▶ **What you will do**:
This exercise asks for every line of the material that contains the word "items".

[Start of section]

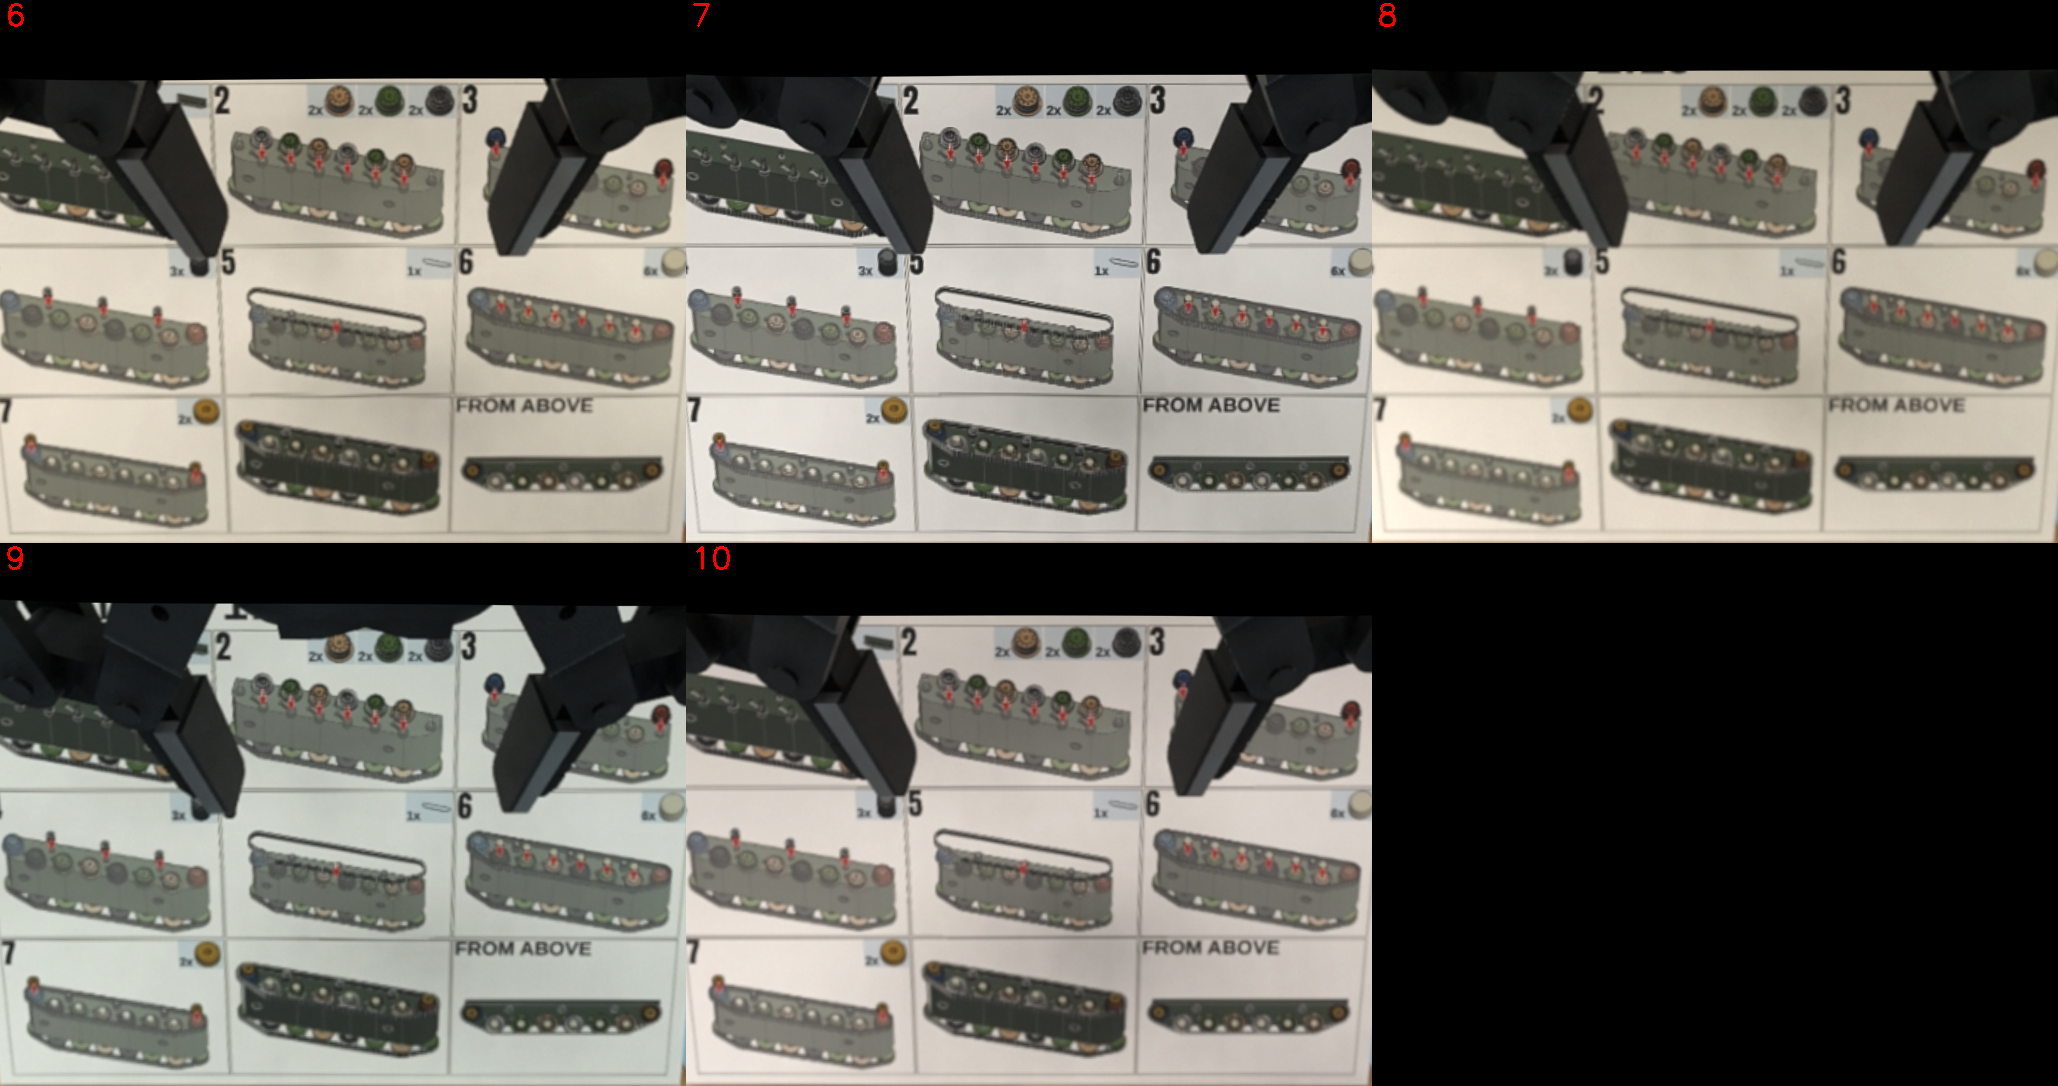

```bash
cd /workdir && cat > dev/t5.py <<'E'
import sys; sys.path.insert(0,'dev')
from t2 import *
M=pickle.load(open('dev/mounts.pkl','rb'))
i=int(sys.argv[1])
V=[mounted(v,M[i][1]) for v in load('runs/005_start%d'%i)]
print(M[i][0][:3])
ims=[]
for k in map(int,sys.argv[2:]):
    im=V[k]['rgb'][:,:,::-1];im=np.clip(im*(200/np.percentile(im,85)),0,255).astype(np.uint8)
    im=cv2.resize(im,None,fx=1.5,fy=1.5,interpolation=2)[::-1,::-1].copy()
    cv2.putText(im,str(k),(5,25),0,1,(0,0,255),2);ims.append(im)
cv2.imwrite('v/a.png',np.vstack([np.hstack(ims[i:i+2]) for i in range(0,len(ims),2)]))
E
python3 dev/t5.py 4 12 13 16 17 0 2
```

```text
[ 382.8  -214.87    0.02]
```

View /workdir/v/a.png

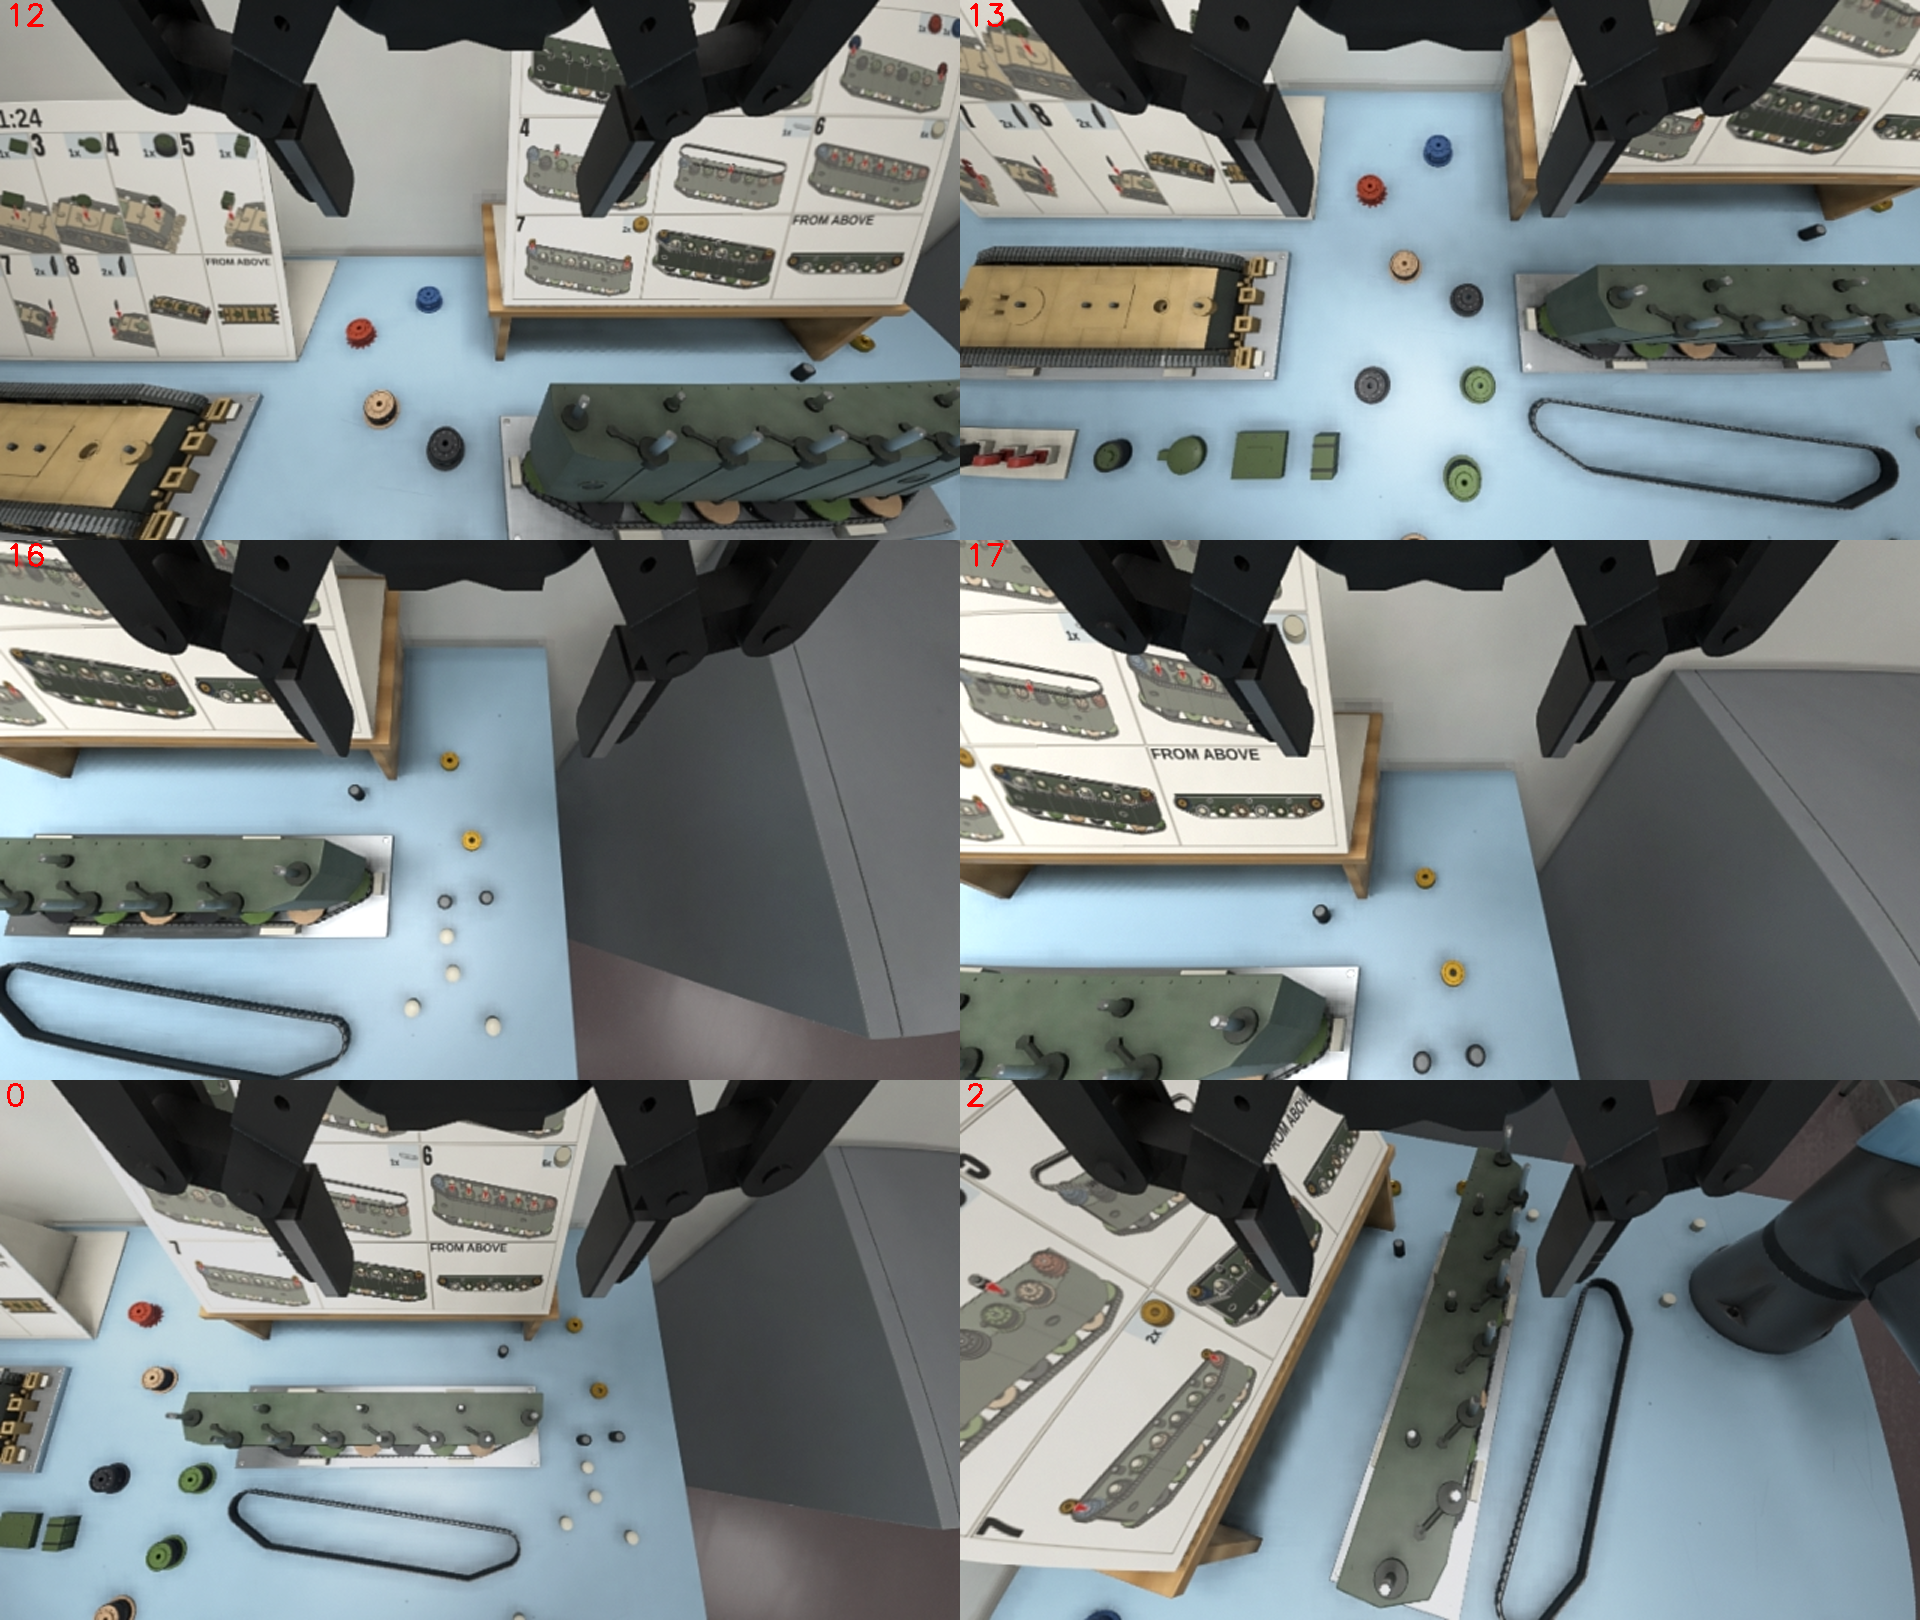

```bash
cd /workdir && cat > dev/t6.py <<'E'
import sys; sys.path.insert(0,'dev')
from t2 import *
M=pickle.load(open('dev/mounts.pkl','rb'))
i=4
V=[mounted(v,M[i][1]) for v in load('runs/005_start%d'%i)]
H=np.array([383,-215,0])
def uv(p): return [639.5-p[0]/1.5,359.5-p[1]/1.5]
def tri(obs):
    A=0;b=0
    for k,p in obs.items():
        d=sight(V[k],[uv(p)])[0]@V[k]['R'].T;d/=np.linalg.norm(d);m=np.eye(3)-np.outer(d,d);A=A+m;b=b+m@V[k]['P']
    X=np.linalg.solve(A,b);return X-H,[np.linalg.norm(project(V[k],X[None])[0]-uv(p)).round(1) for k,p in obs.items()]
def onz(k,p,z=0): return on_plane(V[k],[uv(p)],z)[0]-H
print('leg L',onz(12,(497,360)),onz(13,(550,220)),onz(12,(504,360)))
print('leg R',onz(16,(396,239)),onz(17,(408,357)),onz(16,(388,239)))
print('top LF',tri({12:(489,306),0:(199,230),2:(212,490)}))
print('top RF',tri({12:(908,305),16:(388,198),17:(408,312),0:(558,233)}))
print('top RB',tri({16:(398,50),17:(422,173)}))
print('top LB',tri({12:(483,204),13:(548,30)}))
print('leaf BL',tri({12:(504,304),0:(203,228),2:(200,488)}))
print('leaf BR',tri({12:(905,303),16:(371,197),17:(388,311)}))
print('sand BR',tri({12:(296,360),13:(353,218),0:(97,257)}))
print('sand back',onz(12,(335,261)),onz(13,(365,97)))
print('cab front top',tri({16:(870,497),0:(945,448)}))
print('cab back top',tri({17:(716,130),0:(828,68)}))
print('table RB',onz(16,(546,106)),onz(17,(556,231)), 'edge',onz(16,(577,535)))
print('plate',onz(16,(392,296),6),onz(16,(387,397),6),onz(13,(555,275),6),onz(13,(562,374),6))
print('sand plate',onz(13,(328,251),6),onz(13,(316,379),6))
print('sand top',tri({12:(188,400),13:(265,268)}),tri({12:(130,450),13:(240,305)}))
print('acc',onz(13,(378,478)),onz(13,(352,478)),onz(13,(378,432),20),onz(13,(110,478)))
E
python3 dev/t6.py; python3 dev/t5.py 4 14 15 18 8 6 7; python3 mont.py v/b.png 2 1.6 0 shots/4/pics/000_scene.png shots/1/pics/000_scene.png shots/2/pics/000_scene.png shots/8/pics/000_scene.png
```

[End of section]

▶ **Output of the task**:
    for k,p in obs.items():
    X=np.linalg.solve(A,b);return X-H,[np.linalg.norm(project(V[k],X[None])[0]-uv(p)).round(1) for k,p in obs.items()]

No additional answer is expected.